In (a) of Fig. 10, which shows the average De max and maximum and minimum of it as an error bar, we can observe strength of scratching is also related with De max on human skin. The same thing can be said on x cmax , as shown in (b) of Fig. 10 in the same way with (a). The result of significance test was both p < 0.05, which means the differences of these parameters against the strength of scratching are meaningful.
In Fig. 11, we observed the relationship between De max and x cmax . The correlation coefficient is r = 0.930 and these two parameters were raveled to be highly related. In the previous section, we confirmed these two parameters are related to mechanical characteristics of scratching too. Therefore, it is suggested that by measuring either depth of contact or skin displacement, estimation of mechanical characteristics or strength of scratching are available.
The relationship between each parameters and intense of scratching.

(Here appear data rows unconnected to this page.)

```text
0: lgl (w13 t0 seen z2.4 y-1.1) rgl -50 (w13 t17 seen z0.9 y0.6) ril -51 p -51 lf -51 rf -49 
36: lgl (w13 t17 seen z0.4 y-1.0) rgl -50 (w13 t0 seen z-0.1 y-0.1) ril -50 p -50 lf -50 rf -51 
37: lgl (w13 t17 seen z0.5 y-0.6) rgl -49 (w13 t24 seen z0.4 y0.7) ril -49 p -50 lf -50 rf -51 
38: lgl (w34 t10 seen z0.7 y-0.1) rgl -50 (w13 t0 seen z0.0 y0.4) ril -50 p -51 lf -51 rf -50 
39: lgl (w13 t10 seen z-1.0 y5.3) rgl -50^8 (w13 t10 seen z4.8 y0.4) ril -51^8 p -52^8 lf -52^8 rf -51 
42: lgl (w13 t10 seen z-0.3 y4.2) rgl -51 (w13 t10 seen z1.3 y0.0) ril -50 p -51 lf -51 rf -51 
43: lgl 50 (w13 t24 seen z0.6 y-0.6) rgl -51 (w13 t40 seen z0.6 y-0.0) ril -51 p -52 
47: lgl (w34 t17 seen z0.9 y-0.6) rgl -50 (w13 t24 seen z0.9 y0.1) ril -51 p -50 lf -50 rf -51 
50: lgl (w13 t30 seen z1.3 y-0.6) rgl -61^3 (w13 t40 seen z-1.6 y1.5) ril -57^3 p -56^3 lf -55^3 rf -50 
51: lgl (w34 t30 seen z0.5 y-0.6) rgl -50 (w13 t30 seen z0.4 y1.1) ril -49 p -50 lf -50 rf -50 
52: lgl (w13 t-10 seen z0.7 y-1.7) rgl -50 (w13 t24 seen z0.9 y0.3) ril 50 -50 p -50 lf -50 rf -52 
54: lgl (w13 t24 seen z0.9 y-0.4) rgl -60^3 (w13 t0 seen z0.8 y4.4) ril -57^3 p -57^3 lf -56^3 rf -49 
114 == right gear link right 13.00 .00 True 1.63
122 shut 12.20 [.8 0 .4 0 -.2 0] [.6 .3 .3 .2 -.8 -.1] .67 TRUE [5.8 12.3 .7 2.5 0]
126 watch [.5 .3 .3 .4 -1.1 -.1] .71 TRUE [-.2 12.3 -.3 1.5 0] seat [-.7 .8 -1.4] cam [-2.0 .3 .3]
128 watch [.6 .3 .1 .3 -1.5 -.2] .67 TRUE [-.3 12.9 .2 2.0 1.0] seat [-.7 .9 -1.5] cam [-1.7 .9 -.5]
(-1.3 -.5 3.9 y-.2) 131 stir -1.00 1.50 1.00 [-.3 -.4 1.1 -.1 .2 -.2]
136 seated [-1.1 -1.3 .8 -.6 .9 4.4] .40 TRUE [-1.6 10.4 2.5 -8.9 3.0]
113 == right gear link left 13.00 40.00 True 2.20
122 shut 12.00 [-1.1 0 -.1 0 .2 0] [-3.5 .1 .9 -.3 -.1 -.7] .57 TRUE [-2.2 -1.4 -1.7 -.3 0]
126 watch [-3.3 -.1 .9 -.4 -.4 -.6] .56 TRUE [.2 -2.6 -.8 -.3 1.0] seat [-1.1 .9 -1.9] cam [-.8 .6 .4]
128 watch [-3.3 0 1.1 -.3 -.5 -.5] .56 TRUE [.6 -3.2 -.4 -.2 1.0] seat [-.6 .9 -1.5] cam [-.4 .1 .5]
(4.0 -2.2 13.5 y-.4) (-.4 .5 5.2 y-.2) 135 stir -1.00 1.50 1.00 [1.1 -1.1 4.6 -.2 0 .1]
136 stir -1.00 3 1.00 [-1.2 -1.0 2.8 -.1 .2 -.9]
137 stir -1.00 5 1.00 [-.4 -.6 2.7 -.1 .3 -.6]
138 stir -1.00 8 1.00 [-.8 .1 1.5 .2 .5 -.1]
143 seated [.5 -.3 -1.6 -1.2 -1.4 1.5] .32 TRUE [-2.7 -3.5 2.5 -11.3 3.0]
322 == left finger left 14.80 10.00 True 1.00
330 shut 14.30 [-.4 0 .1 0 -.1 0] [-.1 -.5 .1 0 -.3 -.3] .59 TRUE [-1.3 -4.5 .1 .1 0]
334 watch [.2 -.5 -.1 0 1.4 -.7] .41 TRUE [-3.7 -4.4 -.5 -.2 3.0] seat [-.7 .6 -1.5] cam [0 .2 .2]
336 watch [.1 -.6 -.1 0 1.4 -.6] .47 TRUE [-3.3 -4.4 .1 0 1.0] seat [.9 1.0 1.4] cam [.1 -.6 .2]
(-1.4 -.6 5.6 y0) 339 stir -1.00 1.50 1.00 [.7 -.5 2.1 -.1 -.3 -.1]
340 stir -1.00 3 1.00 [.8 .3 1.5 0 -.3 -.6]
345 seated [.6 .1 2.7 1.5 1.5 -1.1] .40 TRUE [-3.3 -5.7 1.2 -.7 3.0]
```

Relationship between De max & x cmax .
In this paper, we conducted a motion measurement while scratching artificial and human skin strongly and weakly. As a result, we revealed that mechanical characteristics of scratching, especially contact force is related with the strength of scratching which can be estimated by measuring scratching motion, especially depth of contact and skin displacement. By using the result we revealed in this study, we can develop a system which can more accurately evaluate itch by considering mechanical characteristics of scratching. Also, by investigating the relationship between mechanical characteristics of scratching and skin damage, this method may be able to estimate the skin damage caused by scratching at dermatological diagnosis.